Direction of aftermarket fuses (only for believers!)


It is with reluctance that I start another thread on this topic with the ONLY GOAL for believers to share their experience about aftermarket fuses.
To others: you can call us snobs, emperors w/o clothes,... etc but I hope you refrain posting just your opinion here. If you did not hear any difference, great, maybe there isn’t.

The main driver for this new post is that I am starting a project to mod my NAD M25 7 ch amp for my home theater. It has 19 fuses (2 per channel, 4 on the power supply board, 1 main AC) and I will try a mix of AMR Gold, SR Black and Audio Magic Platinum (anyway that is the plan, I may try out some other brands/models). As it is reasonably difficult to change them, esp the ones on each channel module that requires complete disassembly, I would like to know what the direction is for these models mentioned and of course, others who HAVE HEARD there is a difference please share your experience on any fuse model you have tried.

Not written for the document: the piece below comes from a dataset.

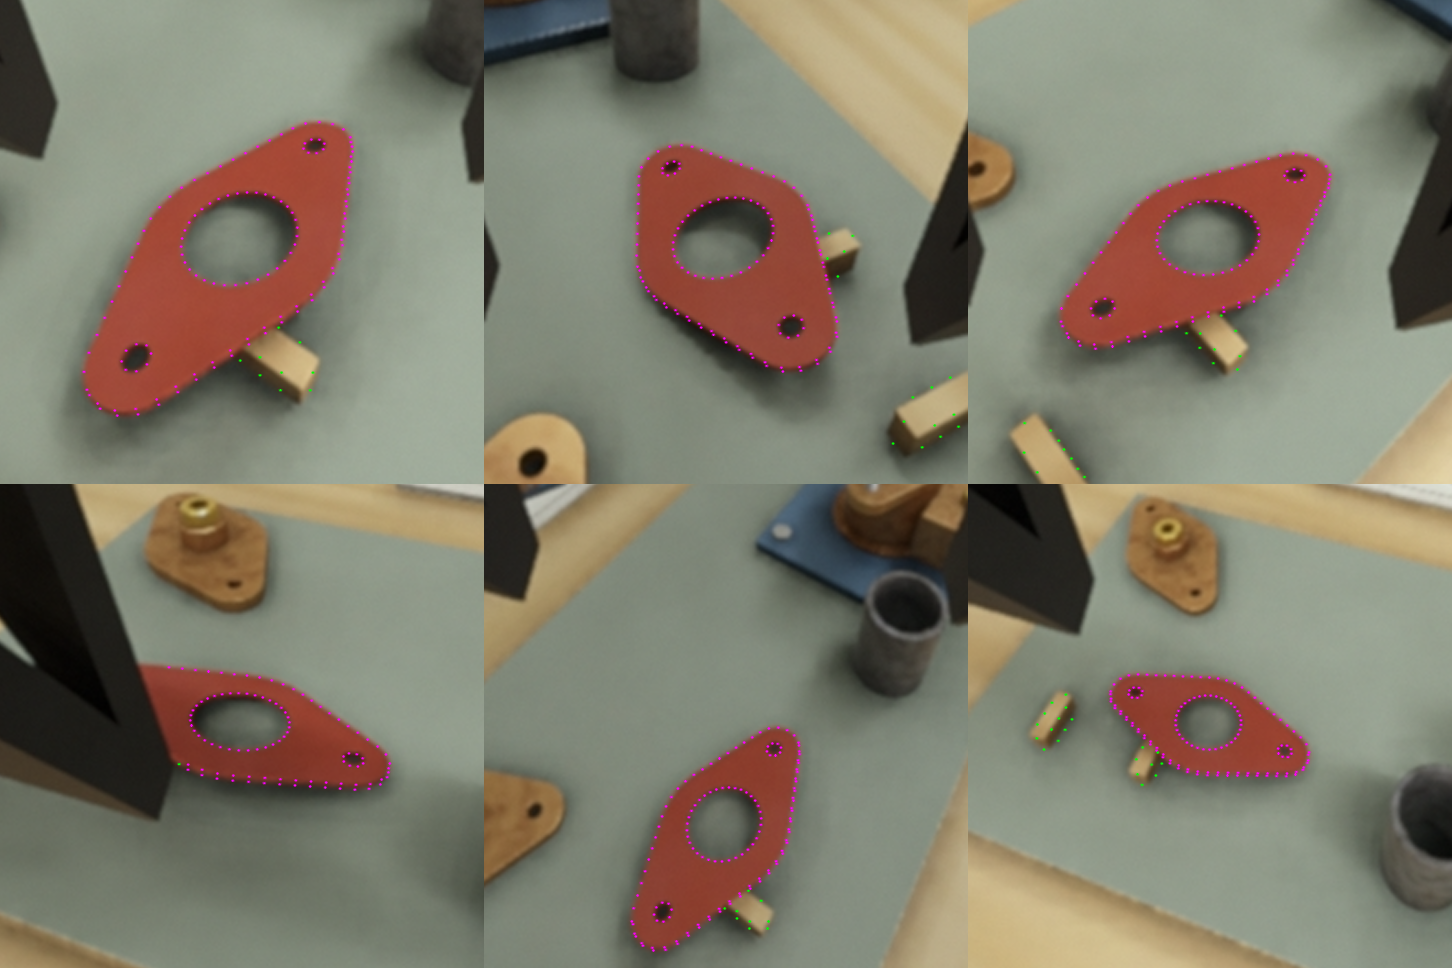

Fuses are IME directional:
Isoclean is one of the first to indicate the direction (2008/2009) on their fuses. Users of HiFi Tuning (when the awareness rose quite a bit amongst audiophiles) have mostly heard the difference.

As an IEEE engineer, I was highly skeptical of cabling decades ago (I like the speaker design of John Dunlavy but he said on many occasions that cables nor footers matter at all, WRONG!). Luckily, my curiosity proved me wrong as well. I see the same skepticism that I and many others had about the need for aftermarket cables many, many years ago now on fuses and esp on the direction on fuses.

Another example is the direction of capacitors (I do not mean electrolytic types). Even some manufacturers now and certainly many in the past did not believe it can make a difference sonically. Maybe some do but it takes time in the assembly to sort and put them in the right direction/order (esp as some of the cap manufacturers still do not indicate "polarity") so that maybe is one argument why this is not universally implemented.








jazzonthehudson
This was the first thing that came up when I googled it:
I saw that too. That's an organization, not a field of endeavor like mechanical or electrical engineering
I'm also an AIAA engineer.
Given your posts here, highly unlikely.  

Atmasphere wrote,

"This was the first thing that came up when I googled it:
I saw that too. That's an organization, not a field of endeavor like mechanical or electrical engineering"

Gosh, really?

Geoffkait: "I'm also an AIAA engineer."

to which Atmasphere retorted,

"Given your posts here, highly unlikely."

Good one!  I also know how to use Google.  

Cheerios

Jazzonthehudson 4-29-2016
Have you experimented with superhigh voltage to create that tunneling effect in cables?
No, I haven't.  My background is in analog and digital circuit design involving conventional voltages.

BTW, as I mentioned a while back in one of the other fuse threads, Wikipedia writeups dealing with quantum tunnelling make no mention of ultra-high voltages:

https://en.wikipedia.org/wiki/Quantum_tunnelling

https://en.wikipedia.org/wiki/Classical_and_quantum_conductivity

Best regards,
-- Al
(IEEE Life Member)

Al, have I fallen for a SR marketing trick? Their website states repetitively "... By applying a two million volt signal to a cable at a specific pulse modulation, and ultra high frequency for an exact duration of time, we transform the entire cable at a molecular level through a process we call Quantum Tunneling...."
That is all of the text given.